The newly-implemented tax reform has taken the nation by storm in the last few days. If social media posts are to go by, GST is the second most misunderstood thing after the Duckworth-Lewis method in cricket. If we look at the trends of various top B-school selection processes, understanding GST becomes of paramount importance since recent major ecomonic decisions tend to show up regularly in the GD/PI process of Bschools. So in this article, we try to simplify GST, so that you are prepared to answer any GST-related questions during GDPIs.
By now, we all have gone through a lot of newspapers articles, regarding GST and yet fail to comprehend its actual meaning. Even though PM Narendra Modi termed it as a “a good & simple tax”, yet he himself quoted Albert Einstein, as the master physicist told his tax-accountant “If there is something in this world that is difficult to understand, it is income tax.” What our respected PM wanted to convey is that the purpose of GST is to do away with a tax-on-tax system that was prevailing before.
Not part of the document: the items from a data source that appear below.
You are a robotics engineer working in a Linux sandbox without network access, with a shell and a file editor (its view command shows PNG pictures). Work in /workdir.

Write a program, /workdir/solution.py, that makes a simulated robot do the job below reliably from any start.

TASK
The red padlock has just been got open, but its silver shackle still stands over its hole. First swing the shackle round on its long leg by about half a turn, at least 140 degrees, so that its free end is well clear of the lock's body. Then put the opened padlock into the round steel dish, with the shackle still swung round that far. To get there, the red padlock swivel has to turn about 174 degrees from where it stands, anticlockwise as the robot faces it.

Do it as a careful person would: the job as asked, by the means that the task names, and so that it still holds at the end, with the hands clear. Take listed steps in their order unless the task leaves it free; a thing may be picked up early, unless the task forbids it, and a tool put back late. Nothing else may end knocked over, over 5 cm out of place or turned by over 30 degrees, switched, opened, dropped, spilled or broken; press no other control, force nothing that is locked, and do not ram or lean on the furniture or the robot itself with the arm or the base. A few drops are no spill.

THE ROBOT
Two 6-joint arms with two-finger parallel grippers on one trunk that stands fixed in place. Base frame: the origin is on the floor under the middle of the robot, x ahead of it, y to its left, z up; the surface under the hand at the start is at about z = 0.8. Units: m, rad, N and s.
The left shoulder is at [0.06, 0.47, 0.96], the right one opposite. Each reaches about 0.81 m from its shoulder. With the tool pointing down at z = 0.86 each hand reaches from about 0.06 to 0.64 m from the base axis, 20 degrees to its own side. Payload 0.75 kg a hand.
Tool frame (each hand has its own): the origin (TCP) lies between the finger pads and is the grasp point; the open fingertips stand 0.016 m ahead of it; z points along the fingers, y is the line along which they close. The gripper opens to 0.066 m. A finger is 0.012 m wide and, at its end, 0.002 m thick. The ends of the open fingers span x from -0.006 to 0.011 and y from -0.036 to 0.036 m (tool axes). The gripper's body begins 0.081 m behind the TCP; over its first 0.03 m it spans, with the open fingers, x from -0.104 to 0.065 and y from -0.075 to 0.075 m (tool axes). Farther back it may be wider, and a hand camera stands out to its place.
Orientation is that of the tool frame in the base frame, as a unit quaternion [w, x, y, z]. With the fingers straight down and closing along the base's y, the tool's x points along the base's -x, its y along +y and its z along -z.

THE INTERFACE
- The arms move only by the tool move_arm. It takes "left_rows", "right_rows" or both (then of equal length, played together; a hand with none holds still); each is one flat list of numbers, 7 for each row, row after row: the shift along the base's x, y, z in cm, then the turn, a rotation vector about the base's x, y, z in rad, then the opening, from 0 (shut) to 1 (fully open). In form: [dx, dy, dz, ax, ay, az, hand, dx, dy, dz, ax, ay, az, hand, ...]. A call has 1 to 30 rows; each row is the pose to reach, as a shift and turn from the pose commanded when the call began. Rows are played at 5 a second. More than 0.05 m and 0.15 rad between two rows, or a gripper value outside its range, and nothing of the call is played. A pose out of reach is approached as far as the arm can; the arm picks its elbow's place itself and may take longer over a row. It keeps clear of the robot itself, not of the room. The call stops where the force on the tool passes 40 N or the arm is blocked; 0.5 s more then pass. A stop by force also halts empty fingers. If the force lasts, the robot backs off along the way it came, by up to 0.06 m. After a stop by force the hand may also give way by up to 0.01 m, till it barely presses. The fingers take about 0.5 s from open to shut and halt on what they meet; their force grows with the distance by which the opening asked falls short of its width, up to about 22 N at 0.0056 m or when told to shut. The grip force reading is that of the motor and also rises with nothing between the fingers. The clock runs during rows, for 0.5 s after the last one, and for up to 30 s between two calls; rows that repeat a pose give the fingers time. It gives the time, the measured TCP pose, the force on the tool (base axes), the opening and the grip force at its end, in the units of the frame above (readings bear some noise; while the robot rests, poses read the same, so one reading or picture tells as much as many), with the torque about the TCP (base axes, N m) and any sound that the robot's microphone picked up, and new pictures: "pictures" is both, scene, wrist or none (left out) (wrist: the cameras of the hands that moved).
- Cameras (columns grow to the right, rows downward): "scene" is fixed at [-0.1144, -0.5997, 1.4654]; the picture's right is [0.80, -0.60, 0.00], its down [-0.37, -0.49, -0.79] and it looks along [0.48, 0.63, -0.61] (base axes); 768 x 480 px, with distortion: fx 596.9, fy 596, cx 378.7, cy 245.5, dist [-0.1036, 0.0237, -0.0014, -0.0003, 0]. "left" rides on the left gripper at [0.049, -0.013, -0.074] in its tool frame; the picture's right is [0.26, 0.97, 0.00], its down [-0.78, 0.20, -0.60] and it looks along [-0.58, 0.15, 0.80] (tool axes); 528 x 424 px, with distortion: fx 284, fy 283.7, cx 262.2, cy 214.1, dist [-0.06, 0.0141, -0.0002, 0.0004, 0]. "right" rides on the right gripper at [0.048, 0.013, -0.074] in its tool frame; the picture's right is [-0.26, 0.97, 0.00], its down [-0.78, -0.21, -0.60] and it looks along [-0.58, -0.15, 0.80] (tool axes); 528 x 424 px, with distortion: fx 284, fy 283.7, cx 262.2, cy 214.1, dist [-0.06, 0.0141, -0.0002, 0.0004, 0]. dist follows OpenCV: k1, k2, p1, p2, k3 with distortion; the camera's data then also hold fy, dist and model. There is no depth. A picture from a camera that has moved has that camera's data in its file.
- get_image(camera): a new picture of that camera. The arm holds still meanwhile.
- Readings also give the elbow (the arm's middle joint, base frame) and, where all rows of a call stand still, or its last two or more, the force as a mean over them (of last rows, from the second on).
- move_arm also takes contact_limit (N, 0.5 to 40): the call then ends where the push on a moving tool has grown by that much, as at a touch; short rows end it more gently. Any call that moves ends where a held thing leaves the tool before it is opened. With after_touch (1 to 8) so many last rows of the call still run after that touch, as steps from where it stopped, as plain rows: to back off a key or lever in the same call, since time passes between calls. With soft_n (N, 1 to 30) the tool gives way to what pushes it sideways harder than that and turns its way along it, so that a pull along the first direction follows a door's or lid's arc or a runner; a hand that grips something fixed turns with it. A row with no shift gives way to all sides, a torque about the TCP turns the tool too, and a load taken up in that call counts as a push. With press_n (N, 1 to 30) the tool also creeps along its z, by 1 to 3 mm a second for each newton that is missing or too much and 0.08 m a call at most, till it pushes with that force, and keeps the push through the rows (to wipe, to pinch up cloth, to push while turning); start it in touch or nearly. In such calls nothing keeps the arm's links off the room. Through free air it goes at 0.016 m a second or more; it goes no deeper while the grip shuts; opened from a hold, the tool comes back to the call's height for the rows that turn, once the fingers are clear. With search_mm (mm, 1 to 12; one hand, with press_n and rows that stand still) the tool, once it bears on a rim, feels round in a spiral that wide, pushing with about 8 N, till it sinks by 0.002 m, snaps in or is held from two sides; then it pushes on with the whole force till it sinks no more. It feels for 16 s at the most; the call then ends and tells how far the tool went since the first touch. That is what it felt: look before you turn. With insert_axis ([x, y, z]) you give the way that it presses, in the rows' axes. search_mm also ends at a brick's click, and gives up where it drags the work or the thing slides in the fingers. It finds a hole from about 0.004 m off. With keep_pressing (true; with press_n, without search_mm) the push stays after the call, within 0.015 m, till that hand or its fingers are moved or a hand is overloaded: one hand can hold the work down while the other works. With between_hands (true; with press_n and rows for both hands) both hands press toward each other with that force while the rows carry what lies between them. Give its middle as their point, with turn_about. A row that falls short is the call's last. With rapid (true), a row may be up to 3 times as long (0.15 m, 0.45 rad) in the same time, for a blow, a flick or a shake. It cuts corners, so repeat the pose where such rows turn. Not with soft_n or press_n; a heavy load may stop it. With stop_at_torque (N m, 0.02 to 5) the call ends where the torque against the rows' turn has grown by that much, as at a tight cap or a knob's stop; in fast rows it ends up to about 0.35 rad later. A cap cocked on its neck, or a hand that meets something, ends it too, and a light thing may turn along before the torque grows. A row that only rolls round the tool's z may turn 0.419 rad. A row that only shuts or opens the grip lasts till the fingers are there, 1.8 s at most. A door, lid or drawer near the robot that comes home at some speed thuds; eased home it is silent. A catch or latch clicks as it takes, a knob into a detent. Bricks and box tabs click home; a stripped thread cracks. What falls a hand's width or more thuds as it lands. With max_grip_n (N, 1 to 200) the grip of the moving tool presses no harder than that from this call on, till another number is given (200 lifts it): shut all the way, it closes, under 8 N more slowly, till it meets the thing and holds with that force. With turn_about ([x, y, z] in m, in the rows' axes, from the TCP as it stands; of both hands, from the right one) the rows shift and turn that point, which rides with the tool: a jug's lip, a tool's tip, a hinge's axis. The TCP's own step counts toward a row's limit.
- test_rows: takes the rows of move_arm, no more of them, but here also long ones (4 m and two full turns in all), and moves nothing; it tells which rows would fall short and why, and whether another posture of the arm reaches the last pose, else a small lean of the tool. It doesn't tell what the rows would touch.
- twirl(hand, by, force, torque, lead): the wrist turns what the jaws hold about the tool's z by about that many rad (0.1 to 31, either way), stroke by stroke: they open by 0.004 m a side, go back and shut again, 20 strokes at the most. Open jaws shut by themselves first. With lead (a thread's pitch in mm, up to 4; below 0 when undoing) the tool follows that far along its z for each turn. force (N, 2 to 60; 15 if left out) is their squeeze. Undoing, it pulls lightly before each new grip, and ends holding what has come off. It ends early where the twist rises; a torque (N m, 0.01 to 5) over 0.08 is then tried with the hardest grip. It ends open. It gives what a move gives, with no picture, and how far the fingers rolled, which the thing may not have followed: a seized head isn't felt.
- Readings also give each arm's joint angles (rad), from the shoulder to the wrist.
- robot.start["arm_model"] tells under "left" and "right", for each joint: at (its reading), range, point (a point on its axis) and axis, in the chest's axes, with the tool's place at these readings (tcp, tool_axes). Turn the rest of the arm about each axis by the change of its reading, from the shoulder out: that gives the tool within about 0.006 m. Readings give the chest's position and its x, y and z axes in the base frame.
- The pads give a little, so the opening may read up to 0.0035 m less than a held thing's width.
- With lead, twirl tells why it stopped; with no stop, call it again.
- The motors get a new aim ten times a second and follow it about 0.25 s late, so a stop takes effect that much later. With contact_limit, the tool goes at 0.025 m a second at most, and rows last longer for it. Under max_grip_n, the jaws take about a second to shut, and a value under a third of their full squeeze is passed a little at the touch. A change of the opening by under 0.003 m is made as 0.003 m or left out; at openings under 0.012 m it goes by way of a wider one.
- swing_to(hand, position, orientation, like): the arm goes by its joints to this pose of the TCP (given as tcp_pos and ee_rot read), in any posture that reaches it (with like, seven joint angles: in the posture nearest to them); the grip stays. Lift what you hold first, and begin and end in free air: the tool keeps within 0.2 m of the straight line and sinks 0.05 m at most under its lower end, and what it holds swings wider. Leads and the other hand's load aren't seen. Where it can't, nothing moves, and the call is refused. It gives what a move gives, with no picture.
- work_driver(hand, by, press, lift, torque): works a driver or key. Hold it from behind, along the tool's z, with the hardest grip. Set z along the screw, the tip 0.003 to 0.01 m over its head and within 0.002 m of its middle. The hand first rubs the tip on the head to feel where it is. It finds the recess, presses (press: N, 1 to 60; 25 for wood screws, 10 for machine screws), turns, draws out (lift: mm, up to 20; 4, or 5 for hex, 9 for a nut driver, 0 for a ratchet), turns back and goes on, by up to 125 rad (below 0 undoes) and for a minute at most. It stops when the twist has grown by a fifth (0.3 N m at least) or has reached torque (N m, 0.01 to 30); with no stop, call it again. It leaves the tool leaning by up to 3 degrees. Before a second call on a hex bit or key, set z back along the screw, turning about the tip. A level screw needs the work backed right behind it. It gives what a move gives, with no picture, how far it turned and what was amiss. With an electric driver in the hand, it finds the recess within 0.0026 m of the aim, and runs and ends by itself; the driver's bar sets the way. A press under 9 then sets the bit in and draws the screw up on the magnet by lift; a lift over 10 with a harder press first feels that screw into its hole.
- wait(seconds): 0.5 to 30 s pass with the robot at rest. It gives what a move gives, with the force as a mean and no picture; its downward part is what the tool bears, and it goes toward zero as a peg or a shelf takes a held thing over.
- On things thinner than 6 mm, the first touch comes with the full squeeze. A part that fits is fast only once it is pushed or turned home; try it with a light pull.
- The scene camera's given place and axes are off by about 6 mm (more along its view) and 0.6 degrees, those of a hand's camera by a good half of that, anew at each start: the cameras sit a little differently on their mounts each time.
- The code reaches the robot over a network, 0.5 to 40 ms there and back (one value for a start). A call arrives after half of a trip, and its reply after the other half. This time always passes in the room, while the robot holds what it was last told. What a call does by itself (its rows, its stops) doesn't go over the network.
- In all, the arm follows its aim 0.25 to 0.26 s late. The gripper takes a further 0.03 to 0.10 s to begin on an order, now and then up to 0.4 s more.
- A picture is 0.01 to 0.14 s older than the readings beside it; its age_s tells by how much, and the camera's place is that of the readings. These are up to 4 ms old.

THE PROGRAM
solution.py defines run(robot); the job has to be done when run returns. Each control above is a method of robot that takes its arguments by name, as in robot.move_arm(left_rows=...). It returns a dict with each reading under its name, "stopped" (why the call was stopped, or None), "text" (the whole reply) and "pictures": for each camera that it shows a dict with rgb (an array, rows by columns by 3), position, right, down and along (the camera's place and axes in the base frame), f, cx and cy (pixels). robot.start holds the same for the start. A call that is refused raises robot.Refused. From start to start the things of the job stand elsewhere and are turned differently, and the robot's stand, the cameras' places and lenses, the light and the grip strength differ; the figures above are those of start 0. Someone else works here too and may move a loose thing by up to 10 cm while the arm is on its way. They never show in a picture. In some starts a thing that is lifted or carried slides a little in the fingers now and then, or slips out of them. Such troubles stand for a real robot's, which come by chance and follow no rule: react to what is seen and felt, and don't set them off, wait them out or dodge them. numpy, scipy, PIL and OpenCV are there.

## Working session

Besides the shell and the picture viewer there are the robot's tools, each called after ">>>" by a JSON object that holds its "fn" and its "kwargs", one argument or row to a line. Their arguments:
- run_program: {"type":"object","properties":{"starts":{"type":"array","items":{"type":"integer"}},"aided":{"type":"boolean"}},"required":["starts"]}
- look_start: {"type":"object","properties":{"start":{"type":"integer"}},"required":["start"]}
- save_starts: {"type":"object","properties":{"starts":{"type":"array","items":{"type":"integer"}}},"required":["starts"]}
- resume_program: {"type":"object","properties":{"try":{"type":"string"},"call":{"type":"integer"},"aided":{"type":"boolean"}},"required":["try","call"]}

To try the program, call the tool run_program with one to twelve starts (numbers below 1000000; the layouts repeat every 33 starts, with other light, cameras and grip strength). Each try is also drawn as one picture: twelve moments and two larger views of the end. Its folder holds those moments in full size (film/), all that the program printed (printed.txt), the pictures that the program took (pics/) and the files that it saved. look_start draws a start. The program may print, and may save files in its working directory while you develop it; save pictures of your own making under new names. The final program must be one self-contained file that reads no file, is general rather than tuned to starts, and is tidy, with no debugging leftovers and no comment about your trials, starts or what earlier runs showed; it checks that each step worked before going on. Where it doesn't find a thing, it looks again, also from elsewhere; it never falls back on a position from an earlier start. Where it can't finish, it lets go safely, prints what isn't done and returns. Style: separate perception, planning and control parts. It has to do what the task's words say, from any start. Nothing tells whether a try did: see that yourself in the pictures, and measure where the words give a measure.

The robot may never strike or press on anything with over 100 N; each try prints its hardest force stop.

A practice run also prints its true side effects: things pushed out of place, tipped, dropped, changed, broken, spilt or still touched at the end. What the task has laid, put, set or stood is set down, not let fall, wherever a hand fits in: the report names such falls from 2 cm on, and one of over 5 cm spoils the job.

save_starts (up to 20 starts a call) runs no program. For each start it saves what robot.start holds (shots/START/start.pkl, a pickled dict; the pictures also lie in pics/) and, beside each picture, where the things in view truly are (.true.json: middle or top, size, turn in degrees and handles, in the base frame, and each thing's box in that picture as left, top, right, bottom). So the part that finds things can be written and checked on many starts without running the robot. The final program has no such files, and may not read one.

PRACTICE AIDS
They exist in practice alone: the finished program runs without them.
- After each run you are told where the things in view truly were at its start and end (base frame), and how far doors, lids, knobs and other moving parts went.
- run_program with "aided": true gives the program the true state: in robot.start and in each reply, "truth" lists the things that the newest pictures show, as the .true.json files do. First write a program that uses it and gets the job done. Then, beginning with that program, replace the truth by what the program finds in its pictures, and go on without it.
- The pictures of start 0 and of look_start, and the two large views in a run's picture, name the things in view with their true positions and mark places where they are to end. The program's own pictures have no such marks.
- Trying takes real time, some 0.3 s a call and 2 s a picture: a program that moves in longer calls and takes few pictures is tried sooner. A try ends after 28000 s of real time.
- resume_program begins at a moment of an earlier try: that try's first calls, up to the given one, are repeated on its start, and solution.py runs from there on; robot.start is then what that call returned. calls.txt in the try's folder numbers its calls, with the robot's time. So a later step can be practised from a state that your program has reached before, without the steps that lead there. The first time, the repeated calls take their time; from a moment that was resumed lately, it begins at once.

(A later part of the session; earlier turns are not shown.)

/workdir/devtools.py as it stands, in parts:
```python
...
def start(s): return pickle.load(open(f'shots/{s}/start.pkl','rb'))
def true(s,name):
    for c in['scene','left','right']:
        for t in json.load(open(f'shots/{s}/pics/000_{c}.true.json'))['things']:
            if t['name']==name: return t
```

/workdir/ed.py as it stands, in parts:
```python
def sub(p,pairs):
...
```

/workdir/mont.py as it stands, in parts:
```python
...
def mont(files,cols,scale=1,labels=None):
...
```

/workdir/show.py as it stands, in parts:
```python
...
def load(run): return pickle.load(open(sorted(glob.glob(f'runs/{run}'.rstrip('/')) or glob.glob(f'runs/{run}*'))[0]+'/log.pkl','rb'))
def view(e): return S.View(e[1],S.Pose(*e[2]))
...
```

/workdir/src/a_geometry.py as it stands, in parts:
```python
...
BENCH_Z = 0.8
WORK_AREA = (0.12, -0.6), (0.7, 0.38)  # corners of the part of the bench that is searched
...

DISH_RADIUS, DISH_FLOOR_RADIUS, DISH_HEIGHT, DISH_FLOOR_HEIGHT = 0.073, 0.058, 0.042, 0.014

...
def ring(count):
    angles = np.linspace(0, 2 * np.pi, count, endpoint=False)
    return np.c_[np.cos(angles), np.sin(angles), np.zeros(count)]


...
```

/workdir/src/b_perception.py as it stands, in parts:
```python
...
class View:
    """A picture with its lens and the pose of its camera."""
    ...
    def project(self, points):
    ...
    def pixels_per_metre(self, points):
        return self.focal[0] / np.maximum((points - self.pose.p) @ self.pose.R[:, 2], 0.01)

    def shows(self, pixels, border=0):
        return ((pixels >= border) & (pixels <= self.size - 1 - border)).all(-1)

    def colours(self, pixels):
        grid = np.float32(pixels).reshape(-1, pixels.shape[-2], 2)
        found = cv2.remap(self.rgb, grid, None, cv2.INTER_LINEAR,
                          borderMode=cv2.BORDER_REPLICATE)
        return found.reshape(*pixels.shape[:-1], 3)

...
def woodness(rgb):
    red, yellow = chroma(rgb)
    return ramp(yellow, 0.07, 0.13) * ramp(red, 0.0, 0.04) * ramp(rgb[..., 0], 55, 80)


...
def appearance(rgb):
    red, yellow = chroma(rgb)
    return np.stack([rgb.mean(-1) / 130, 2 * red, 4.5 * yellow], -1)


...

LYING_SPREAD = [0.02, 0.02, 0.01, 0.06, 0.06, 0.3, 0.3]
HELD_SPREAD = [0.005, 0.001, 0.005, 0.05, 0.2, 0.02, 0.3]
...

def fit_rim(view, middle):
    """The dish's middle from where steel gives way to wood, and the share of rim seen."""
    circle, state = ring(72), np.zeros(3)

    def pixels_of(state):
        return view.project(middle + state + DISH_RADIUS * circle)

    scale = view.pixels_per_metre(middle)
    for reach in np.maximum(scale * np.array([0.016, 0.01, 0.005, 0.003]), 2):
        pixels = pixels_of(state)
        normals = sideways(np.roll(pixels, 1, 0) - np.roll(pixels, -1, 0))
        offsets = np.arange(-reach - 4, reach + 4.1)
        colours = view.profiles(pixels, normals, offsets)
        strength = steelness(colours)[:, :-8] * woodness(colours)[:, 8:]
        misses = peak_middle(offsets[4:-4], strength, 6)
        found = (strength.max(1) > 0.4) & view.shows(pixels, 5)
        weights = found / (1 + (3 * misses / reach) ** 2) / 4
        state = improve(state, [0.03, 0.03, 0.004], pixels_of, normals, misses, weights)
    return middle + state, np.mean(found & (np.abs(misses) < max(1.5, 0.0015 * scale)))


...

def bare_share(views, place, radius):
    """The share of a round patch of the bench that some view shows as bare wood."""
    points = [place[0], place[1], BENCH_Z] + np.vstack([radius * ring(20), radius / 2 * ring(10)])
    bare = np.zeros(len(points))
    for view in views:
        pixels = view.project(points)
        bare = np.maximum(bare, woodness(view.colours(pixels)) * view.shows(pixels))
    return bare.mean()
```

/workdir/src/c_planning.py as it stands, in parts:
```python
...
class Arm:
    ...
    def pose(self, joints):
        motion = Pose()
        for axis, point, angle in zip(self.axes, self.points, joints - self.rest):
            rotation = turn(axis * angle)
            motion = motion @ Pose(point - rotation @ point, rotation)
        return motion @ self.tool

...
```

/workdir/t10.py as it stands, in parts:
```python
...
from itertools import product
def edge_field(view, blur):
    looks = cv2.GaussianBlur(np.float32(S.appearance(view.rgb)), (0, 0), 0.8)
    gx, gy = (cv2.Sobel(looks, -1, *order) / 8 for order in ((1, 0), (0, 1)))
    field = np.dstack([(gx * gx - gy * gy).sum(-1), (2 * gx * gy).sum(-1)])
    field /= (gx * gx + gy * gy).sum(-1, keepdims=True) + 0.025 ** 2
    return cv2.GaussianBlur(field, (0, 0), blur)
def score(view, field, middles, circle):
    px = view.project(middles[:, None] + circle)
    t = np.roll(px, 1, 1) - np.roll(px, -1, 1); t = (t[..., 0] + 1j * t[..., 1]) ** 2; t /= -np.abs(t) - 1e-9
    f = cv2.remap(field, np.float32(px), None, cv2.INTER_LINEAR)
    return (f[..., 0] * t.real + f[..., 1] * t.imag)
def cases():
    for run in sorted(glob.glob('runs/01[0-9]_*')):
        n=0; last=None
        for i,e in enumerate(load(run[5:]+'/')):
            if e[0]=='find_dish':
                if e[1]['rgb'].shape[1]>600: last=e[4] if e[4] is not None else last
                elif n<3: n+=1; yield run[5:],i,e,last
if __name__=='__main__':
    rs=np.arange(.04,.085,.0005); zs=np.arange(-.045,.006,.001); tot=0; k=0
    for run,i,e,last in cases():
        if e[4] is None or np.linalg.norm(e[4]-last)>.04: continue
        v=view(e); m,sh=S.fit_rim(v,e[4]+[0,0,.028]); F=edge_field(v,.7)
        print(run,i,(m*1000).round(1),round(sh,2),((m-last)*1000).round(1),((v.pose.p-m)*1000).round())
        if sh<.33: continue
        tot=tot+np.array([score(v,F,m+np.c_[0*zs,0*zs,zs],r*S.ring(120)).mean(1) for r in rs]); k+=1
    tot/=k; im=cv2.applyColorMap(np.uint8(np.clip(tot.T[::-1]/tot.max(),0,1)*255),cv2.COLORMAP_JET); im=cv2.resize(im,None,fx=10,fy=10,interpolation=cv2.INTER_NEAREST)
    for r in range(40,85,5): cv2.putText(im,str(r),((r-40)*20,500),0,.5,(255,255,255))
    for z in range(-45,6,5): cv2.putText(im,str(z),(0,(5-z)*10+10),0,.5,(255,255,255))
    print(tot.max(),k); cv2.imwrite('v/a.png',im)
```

So, on a broad level, we now have a comprehensive, destination-based & a more structured tax system as that of foreign countries. You will be surprised to know that 159 countries of the world already have this system in place. Currently, Indian taxation system is composed of two main types of taxes- Direct and Indirect. While direct taxes impose the liability directly on the person, the indirect taxes can be passed on to someone else. GST intends to replace all the indirect taxes (VAT/sales tax, excise duty etc.).
The following illustration explains the difference between old & new system:
(Assume the rate of tax is 10% & there is no profit /loss)
As you can see, in the old taxation regime, the tax burden was passed on at every stage, thus the name ‘Cascading Effect of Taxes’ or ‘tax-on-tax’ system. The value of the item keeps on incrementing at every stage. In the case of Goods and Services Tax, the individual who has paid a tax already can claim credit for tax paid in acquiring input. Eg: Rs. 10 becomes input credit for wholesaler
- GST is implemented in three components:
- CGST (Central GST): The revenue will be collected by the central government.
- SGST (State GST): The revenue will be collected by the state governments for intra-state trade.
- IGST (Integrated/Inter-state GST): The revenue will be collected by the central government for inter-state trade.
- The effect of GST on the prices of goods and services depends on the item in question, the respective State governments and how they control prices of essential commodities. E.g. if the State government offers a subsidy on a product, it may be sold at cheaper rates.
- GST intends to boost exports, investments and make them more competitive. It presents a level-playing field for producers and consumers. Also, it facilitates ease of doing business inter-state as well as intra-state.
- GST is being applied in the following slabs:
- 5%: Economy class travel in airlines, goods transport, tea, edible oils, spices, items of mass consumption etc.
- 12%: Business class travel in airlines, processed food, Non-AC restaurants etc.
- 18%: AC restaurants, Telecom & IT services, financial services, hotels with tariff between Rs. 2500-5000 etc.
- 28%: cinema & entertainment, hotels with tariff above Rs 5000, cars etc.
Almost 80% of items fall below or within 18% GST slab.
GST exempt: healthcare, education, local train & metro, hotels with tariff under Rs. 1000, 50% of basic commodities (eggs, cereals, meat etc.), poultry other than horses etc.
Therefore, GST is set to revolutionize as well as simplify the tax structure.